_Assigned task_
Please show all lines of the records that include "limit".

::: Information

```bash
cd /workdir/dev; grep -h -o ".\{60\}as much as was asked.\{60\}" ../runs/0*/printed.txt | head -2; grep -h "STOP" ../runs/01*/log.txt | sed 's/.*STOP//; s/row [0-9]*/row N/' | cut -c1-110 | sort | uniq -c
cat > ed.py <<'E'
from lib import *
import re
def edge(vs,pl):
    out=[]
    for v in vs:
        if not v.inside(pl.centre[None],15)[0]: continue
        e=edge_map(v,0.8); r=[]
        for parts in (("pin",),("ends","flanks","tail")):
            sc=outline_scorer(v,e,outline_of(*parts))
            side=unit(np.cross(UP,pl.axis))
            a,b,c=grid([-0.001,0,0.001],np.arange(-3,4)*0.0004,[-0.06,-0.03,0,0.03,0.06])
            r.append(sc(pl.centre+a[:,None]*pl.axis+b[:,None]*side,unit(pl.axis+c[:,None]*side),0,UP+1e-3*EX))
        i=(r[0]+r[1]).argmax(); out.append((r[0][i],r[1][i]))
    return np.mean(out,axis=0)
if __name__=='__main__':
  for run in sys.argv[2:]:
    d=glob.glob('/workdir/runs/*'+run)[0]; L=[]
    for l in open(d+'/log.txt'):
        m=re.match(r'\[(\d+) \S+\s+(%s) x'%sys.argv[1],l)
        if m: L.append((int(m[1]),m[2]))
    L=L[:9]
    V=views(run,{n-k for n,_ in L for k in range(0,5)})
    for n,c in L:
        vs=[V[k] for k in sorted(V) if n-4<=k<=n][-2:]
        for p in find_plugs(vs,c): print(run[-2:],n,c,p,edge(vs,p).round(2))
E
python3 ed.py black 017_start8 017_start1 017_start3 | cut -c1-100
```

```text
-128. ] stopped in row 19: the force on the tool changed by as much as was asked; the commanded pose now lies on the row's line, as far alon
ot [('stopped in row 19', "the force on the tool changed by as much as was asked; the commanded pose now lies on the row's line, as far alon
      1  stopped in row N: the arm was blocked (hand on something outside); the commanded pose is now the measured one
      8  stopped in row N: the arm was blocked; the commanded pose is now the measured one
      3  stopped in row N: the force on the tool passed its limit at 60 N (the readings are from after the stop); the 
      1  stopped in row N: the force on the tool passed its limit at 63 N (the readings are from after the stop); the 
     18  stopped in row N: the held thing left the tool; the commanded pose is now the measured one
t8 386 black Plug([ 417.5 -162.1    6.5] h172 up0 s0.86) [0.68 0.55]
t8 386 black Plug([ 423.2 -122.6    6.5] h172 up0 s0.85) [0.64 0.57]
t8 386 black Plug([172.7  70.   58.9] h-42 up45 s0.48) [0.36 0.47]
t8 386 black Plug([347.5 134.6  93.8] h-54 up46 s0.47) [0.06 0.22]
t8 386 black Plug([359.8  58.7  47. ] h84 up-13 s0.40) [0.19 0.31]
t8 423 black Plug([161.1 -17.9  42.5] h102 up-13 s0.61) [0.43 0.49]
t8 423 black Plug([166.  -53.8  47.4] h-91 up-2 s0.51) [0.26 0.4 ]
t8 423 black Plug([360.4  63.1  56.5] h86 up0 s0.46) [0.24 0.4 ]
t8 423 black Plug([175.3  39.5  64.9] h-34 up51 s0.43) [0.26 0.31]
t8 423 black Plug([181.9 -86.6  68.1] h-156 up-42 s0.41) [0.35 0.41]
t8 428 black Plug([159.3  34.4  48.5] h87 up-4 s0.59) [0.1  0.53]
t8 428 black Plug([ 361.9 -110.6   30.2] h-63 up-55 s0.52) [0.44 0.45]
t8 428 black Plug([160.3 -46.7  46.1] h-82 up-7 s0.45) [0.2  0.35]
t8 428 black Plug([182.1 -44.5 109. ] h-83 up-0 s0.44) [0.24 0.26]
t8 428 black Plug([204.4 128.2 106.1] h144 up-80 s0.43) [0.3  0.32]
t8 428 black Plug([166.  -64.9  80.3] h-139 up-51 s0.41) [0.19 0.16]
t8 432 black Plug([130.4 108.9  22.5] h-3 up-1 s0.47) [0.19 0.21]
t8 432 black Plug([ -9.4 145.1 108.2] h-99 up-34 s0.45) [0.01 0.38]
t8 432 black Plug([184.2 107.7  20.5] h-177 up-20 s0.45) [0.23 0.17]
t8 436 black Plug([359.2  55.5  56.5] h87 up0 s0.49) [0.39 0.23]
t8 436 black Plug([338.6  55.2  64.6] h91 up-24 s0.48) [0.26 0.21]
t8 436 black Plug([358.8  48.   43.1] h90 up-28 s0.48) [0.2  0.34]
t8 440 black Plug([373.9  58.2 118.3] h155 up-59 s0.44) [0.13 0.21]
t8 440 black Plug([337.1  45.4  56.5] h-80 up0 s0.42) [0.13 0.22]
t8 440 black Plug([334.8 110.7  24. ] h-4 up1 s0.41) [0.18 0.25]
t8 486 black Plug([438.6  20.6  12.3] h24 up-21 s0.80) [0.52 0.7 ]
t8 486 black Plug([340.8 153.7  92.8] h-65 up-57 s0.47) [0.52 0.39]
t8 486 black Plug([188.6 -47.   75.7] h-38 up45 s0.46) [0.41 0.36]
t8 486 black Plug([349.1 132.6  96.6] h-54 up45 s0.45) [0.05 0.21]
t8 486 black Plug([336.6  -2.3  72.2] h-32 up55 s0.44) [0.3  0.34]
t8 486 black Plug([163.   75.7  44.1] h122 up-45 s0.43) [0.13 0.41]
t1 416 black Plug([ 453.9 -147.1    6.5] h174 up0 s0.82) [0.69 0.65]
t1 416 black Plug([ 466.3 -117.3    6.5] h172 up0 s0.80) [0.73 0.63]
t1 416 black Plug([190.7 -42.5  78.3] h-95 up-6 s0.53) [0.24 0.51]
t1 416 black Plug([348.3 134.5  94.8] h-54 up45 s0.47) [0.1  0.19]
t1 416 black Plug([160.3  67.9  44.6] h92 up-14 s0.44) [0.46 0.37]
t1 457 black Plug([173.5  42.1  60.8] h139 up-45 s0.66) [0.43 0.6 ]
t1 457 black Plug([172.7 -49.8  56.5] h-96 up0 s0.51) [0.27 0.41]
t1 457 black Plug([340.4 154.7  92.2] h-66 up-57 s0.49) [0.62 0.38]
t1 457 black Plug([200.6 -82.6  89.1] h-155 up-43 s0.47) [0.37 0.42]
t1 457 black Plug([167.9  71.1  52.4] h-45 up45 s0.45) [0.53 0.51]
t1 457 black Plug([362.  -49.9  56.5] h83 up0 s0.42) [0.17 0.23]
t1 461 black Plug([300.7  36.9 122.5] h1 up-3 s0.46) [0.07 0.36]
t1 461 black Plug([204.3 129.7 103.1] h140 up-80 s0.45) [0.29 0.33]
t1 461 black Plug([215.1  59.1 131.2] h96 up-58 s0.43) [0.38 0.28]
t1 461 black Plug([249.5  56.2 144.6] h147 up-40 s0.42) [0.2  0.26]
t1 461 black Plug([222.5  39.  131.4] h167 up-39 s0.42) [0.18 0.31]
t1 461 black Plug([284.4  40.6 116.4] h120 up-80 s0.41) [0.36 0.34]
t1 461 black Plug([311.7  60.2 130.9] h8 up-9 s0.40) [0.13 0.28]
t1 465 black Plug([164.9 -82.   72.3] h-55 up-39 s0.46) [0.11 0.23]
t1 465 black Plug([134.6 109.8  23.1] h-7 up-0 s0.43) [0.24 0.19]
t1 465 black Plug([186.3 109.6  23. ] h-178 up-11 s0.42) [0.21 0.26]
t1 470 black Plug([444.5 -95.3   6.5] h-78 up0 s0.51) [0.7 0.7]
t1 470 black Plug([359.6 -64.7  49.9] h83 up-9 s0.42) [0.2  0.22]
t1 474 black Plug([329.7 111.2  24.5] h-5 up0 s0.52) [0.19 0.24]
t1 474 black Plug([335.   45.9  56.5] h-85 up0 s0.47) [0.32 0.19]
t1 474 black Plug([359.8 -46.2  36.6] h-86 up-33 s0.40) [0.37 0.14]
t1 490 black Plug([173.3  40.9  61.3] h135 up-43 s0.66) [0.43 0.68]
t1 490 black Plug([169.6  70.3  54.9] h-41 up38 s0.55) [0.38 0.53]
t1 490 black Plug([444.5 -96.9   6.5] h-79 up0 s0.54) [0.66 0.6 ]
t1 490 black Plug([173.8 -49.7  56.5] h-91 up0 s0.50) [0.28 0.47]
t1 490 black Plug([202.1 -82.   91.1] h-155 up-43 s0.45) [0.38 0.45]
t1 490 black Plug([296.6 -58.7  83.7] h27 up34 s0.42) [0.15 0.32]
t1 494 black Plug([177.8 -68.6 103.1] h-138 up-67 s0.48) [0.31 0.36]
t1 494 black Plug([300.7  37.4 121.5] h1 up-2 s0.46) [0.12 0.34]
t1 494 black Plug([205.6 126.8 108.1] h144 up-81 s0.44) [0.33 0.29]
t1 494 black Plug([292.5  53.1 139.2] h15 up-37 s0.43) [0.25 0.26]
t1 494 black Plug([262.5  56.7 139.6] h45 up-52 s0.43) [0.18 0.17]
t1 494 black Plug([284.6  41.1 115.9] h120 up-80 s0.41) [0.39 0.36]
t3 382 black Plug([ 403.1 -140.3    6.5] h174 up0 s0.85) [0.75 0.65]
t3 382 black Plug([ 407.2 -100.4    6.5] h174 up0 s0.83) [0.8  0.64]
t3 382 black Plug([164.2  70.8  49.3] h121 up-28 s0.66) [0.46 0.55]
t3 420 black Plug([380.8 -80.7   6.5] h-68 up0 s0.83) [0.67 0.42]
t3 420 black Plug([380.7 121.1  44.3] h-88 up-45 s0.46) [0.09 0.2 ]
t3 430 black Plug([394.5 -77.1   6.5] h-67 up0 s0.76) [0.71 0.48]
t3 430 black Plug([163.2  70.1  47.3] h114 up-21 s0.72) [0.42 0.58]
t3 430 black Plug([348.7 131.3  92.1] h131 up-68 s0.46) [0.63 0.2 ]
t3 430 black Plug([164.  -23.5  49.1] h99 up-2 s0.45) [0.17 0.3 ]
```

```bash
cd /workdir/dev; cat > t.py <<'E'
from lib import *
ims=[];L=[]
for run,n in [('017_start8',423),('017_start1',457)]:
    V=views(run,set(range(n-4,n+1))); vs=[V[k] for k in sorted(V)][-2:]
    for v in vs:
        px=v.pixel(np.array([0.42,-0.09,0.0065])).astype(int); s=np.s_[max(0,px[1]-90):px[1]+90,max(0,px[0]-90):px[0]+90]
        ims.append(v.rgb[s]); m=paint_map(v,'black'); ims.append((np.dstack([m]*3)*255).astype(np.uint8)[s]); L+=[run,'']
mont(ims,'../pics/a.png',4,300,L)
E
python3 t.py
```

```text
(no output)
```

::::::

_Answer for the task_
      3  stopped in row N: the force on the tool passed its limit at 60 N (the readings are from after the stop); the 
      1  stopped in row N: the force on the tool passed its limit at 63 N (the readings are from after the stop); the 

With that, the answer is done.